Kaufman ama la mise en abyme, l'autoreferenzialità, la coscienza e i suoi paradossi (gli “strange loops”, come li chiama Hofstadter); e ha saputo usare questi concetti così cerebrali per costruire delle sceneggiature stralunate e affascinanti come Essere John Malkovic, Ladro di orchidee, Se mi lasci ti cancello, nelle quali piacere del racconto, arguzia intellettuale, pathos psicologico e invenzione visiva si amalgamavano in mix brillanti e avvincenti. In questo film, sua prima regia, ciò che viene a mancare è proprio la brillantezza, la leggerenza del gioco intellettuale e della sua trasposizione visivo-narrativa, soffocata da un eccesso di dramma esistenziale, cupo e opprimente.

Kaufman aveva già messo in scena l'empasse creativo dell'artista nel Ladro d'orchidee, storia di un sceneggiatore che tenta disperatamente di scrivere una scenografia assurda che coincide proprio col film. Lo sceneggiatore era lui, sdoppiato in due gemelli: quello intelligente, autore rinomato ma cerebrale, imbranato, pieno di dubbi; e quello un po' scemo, bon viveur e inconsapevole maestro del “keep it simple”. Ed era grazie ai suggerimenti del secondo che la cerebralità della storia si caricava di banali, improbabili ma umanissimi climax emotivi, che la facevano funzionare.

Ecco, in Synecdoche New York è come se avesse deciso di sopprimere il secondo gemello.
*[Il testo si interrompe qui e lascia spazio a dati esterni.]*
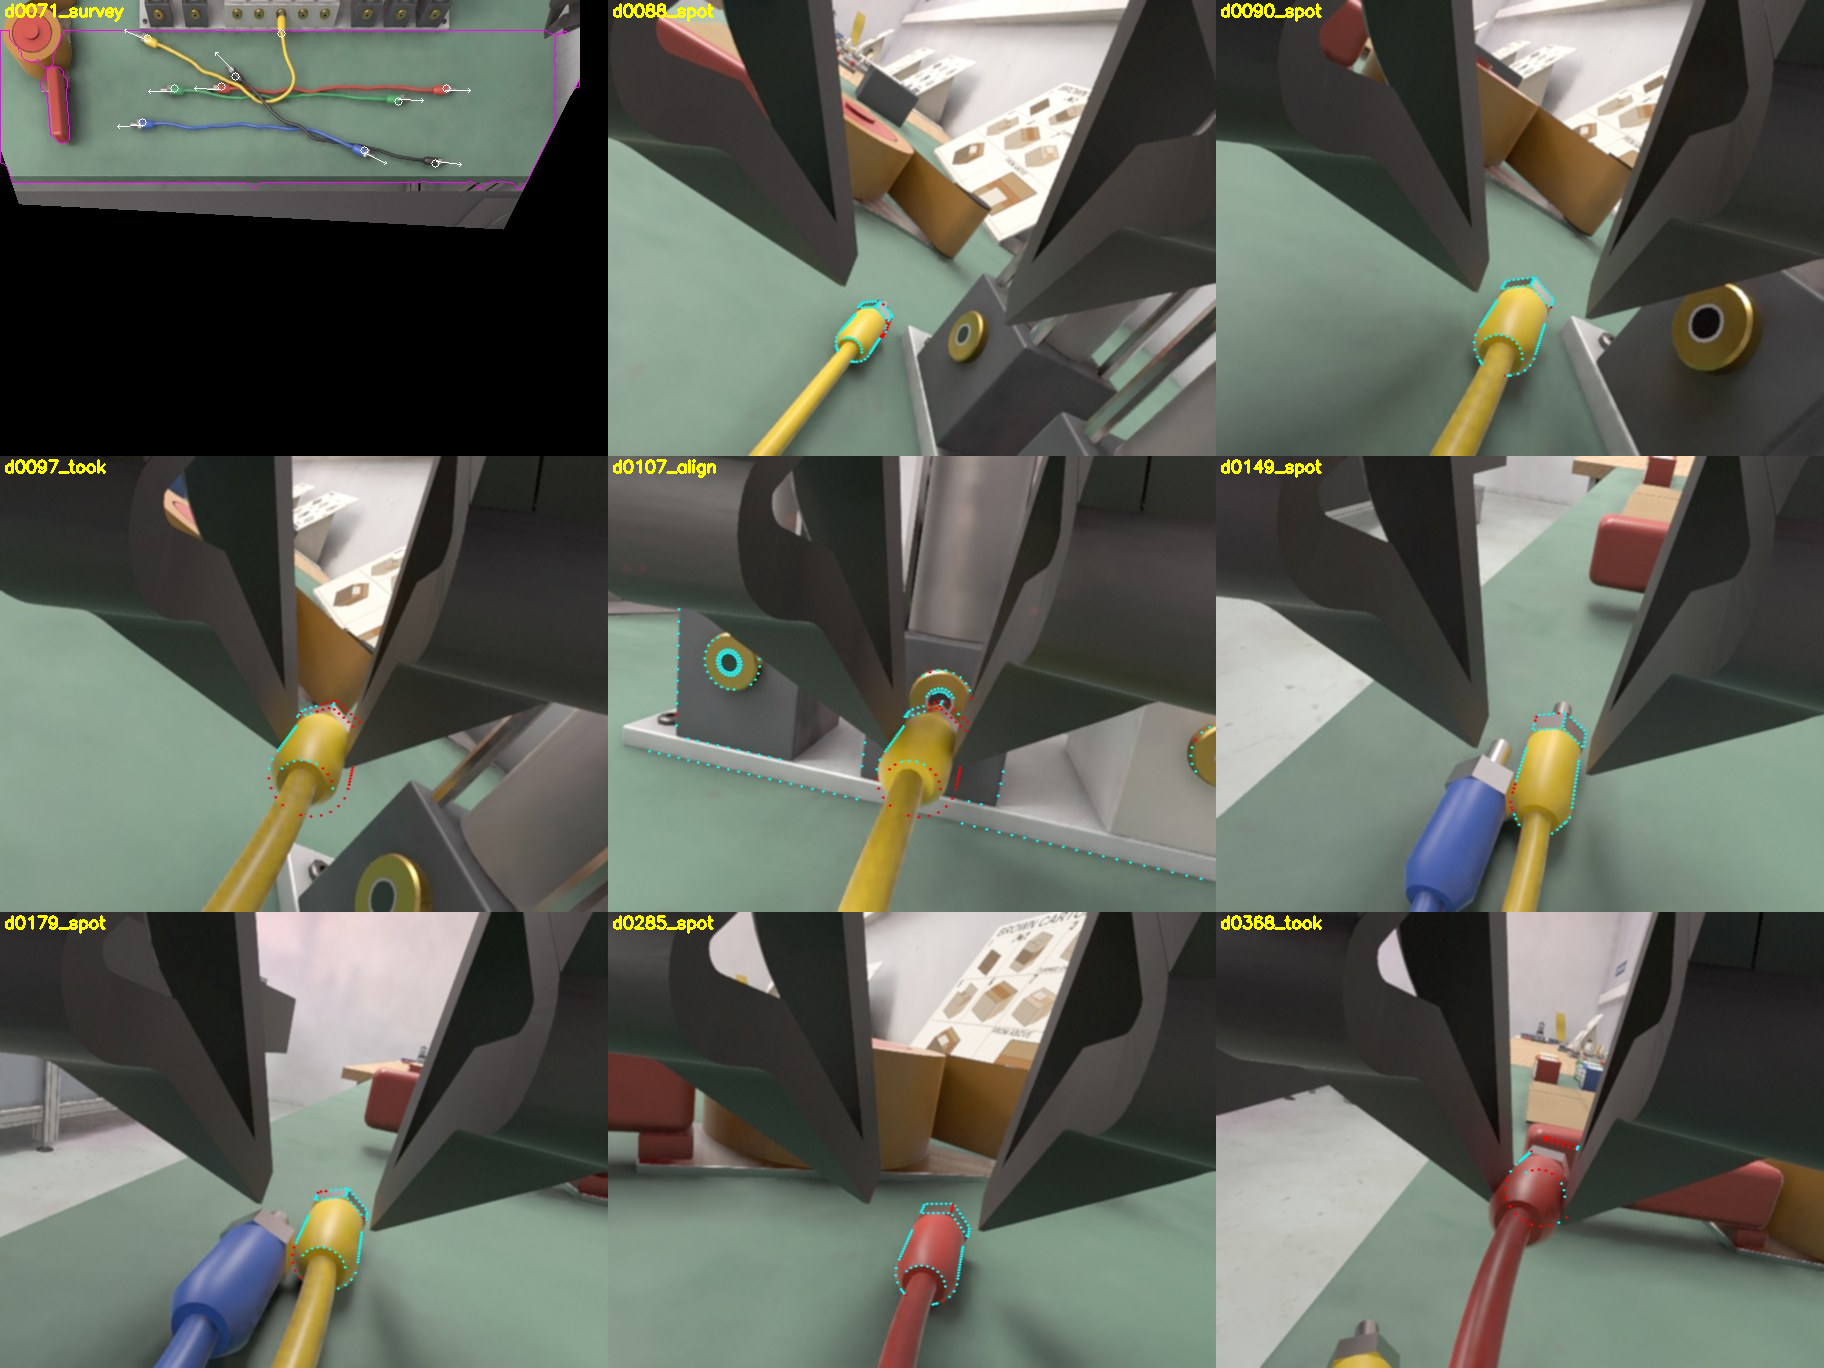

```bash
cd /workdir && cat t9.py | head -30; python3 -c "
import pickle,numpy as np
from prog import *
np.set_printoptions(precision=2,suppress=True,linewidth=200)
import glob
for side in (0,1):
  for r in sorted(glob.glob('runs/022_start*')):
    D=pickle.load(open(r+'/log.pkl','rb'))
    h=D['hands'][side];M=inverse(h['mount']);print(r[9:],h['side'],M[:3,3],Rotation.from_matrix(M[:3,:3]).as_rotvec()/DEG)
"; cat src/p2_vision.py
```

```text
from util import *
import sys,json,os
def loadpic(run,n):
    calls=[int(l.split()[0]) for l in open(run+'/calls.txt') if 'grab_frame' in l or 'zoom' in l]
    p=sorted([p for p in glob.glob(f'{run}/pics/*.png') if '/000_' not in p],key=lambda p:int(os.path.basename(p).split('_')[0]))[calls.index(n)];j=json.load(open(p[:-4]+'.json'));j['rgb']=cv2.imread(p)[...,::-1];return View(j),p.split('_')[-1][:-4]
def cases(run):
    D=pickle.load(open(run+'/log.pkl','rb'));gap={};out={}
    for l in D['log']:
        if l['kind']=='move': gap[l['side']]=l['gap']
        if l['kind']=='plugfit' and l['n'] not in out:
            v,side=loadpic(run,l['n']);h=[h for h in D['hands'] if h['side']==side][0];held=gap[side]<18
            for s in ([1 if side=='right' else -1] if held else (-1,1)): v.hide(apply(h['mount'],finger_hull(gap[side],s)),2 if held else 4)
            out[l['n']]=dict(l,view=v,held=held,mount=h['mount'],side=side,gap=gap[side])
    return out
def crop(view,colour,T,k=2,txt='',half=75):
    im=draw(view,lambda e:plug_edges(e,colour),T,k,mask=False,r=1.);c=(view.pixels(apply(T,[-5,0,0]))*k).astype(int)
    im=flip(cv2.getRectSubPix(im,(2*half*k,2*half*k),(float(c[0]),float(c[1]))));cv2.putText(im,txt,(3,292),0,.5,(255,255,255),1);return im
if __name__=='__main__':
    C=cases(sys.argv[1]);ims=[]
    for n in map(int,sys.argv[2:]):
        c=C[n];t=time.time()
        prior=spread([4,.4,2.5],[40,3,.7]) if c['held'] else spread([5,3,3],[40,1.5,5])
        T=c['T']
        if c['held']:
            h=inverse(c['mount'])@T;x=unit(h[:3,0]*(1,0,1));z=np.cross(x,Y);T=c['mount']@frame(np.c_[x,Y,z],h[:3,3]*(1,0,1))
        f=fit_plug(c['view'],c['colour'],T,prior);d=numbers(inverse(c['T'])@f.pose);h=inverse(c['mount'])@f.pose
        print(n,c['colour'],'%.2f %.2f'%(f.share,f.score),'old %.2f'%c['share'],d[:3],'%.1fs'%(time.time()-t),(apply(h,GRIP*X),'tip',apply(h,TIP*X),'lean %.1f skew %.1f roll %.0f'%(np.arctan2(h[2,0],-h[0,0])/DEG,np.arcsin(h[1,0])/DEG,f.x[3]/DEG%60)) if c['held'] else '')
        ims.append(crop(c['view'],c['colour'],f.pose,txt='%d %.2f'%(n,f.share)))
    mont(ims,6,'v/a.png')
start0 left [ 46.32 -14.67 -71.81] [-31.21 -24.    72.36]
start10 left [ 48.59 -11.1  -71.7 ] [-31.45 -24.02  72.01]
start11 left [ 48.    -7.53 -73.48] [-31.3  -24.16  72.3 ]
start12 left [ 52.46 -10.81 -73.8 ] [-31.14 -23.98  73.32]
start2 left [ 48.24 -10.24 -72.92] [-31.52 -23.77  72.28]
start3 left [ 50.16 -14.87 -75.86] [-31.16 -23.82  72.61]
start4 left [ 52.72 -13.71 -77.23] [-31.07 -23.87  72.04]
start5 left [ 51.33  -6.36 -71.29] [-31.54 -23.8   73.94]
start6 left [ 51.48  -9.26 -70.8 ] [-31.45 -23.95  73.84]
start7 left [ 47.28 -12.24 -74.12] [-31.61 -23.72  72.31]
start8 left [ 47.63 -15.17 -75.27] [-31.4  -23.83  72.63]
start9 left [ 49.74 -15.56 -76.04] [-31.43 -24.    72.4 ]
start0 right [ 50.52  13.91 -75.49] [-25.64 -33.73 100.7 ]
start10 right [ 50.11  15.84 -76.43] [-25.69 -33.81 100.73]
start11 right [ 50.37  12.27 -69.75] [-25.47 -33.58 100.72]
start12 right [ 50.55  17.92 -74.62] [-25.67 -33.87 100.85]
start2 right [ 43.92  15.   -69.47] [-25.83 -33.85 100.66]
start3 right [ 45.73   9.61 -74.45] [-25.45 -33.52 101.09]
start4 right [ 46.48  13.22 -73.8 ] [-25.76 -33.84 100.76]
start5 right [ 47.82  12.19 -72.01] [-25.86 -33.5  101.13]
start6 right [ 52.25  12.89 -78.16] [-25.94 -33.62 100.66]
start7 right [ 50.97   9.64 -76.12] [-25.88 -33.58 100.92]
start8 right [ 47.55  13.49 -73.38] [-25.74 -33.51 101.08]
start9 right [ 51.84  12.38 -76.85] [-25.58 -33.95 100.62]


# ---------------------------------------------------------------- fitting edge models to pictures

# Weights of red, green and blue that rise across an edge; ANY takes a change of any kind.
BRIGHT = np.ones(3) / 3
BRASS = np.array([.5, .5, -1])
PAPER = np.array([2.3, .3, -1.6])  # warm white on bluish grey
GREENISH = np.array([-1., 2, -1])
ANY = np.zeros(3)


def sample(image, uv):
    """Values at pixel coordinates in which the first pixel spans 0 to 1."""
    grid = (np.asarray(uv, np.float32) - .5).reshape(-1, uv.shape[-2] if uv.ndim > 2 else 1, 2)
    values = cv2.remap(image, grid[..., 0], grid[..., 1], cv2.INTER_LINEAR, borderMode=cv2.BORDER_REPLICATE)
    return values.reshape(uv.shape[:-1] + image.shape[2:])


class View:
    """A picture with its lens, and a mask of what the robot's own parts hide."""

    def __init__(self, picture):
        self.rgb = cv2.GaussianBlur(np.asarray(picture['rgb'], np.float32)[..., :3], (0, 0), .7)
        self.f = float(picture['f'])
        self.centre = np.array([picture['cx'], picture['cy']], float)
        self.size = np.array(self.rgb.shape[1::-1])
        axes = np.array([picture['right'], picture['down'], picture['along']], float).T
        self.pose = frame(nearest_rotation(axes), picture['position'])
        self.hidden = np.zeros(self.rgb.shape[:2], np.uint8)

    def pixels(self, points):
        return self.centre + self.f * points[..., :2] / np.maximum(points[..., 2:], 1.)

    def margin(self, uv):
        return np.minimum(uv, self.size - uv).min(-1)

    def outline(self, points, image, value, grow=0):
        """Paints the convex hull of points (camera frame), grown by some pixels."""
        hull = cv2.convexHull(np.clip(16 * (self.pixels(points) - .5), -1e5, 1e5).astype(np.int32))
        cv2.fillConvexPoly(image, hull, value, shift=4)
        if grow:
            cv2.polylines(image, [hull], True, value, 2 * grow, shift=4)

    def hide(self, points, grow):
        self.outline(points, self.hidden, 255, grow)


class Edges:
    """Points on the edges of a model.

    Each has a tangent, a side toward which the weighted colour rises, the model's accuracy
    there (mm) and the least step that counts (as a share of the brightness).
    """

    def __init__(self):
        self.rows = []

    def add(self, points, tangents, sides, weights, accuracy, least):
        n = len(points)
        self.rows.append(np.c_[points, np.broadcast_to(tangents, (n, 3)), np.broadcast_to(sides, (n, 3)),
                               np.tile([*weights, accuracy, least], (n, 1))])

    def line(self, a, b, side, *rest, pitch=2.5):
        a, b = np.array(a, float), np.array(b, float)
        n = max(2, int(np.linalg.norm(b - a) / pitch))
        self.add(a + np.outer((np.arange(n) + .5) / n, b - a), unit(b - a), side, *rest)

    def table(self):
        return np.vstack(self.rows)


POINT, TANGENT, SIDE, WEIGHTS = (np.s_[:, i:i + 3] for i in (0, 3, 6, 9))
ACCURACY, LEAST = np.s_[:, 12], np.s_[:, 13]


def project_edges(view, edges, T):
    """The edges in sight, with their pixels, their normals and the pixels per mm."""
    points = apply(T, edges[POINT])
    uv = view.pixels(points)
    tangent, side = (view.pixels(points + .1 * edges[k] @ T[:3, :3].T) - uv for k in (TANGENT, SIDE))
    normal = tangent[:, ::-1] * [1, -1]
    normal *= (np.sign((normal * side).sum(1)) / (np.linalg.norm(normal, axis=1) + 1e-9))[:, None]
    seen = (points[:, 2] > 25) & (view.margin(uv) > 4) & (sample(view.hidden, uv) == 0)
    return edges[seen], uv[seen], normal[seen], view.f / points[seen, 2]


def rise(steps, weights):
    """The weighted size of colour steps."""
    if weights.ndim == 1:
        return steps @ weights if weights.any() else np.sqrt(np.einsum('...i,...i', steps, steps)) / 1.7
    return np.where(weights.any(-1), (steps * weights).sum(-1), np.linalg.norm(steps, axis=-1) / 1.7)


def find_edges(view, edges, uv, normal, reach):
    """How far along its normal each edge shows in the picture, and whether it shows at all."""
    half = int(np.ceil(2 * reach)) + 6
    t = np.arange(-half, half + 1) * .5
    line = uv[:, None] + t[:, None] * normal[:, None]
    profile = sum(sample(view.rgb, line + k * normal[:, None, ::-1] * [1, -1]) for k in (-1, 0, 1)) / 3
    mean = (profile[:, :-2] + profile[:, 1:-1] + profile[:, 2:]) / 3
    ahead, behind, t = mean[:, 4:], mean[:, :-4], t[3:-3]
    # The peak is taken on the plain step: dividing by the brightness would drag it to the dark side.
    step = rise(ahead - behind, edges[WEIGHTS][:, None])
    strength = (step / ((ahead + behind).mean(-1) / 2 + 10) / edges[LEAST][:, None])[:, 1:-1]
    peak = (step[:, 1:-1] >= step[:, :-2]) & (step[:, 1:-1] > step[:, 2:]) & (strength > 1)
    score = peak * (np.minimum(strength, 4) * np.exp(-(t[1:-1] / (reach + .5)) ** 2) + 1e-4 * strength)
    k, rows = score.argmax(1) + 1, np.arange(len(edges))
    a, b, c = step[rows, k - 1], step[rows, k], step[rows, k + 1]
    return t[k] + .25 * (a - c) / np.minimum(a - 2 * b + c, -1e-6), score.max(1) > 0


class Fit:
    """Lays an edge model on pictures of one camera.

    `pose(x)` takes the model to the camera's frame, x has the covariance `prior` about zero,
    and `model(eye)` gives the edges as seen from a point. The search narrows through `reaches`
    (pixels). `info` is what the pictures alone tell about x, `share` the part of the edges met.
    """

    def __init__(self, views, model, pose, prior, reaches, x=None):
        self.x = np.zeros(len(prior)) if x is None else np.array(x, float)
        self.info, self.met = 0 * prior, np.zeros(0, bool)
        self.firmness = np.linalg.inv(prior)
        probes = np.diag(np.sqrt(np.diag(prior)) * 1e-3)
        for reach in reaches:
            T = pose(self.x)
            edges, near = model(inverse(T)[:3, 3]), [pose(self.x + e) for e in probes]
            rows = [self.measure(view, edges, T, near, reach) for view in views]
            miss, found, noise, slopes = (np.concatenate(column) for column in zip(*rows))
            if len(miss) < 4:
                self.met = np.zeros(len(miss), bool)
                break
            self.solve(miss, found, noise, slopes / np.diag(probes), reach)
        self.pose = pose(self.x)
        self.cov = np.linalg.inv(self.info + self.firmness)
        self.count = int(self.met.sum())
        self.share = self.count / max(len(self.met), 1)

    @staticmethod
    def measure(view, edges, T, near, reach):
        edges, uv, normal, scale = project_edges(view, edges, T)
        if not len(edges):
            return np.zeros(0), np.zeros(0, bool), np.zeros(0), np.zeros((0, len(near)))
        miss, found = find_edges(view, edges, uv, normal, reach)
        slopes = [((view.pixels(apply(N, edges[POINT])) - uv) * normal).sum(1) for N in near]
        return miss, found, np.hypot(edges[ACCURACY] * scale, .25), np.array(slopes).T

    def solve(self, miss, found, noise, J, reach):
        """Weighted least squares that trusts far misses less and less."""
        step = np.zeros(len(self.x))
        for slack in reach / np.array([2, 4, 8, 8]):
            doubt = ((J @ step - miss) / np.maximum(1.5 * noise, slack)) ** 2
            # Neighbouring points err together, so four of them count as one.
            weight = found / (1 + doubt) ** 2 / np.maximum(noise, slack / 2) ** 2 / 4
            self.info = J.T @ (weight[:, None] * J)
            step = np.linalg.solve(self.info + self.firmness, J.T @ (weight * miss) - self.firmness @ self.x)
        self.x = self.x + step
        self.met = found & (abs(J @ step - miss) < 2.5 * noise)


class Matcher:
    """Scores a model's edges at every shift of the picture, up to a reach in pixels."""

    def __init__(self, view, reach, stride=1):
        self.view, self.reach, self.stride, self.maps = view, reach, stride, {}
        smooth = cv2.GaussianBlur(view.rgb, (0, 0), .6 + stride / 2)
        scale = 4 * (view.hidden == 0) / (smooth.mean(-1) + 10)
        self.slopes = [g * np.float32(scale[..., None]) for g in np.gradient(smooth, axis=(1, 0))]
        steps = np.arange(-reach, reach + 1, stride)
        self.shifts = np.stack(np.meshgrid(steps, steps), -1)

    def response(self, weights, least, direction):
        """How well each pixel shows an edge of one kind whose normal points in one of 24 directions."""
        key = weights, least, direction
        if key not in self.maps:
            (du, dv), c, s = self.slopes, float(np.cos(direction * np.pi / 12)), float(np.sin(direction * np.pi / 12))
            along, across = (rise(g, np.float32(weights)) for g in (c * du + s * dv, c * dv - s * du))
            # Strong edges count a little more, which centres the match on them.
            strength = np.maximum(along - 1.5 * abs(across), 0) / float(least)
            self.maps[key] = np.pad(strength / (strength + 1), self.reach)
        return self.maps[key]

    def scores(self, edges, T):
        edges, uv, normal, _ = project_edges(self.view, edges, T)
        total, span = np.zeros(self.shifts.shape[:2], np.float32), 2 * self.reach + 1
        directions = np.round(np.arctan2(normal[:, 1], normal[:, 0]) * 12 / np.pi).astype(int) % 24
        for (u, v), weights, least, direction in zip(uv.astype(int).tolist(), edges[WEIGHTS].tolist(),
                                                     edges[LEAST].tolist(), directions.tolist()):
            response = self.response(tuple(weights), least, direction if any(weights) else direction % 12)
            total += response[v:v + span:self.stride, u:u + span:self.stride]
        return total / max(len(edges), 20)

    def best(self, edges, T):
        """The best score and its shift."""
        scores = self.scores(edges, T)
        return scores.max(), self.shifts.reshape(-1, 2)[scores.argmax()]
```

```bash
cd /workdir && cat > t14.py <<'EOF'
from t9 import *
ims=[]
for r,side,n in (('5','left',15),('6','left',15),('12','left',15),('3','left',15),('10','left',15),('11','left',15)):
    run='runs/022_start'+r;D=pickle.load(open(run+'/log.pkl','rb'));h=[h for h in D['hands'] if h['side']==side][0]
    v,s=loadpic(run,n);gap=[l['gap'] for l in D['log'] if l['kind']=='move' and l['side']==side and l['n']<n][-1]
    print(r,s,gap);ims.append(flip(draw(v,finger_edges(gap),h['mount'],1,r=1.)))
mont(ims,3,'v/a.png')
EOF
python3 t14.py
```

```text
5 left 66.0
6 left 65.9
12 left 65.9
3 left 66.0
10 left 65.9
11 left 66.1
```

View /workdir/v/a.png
Rimane l'altro: il personaggio debole, depresso, piagnucoloso, incasinatissimo nella vita eppure fermamente intenzionato a portare a termine la sua grande opera d'arte.

Forse Kaufman si è fatto prendere la mano dalla profondità dei suoi temi e ha perso la leggerezza: il mito romantico dell'artista che trasforma la sua vita in opera d'arte; la colpa metafisica di Kafka; l'utopia velleitaria della non-rappresentazione già magistralmente raccontata nel Capolavoro sconosciuto di Balzac; il dramma di un cercatore d'affetto, come siamo tutti, che usa l'arte come surrogato all'incapacità di vivere...

Applicando a Synecdoche, New York, il gioco metalinguistico che tanto piace al suo autore, direi che questa volta il film finisce per somigliare all'enorme scenografia in rovina fatta costruire da Caden.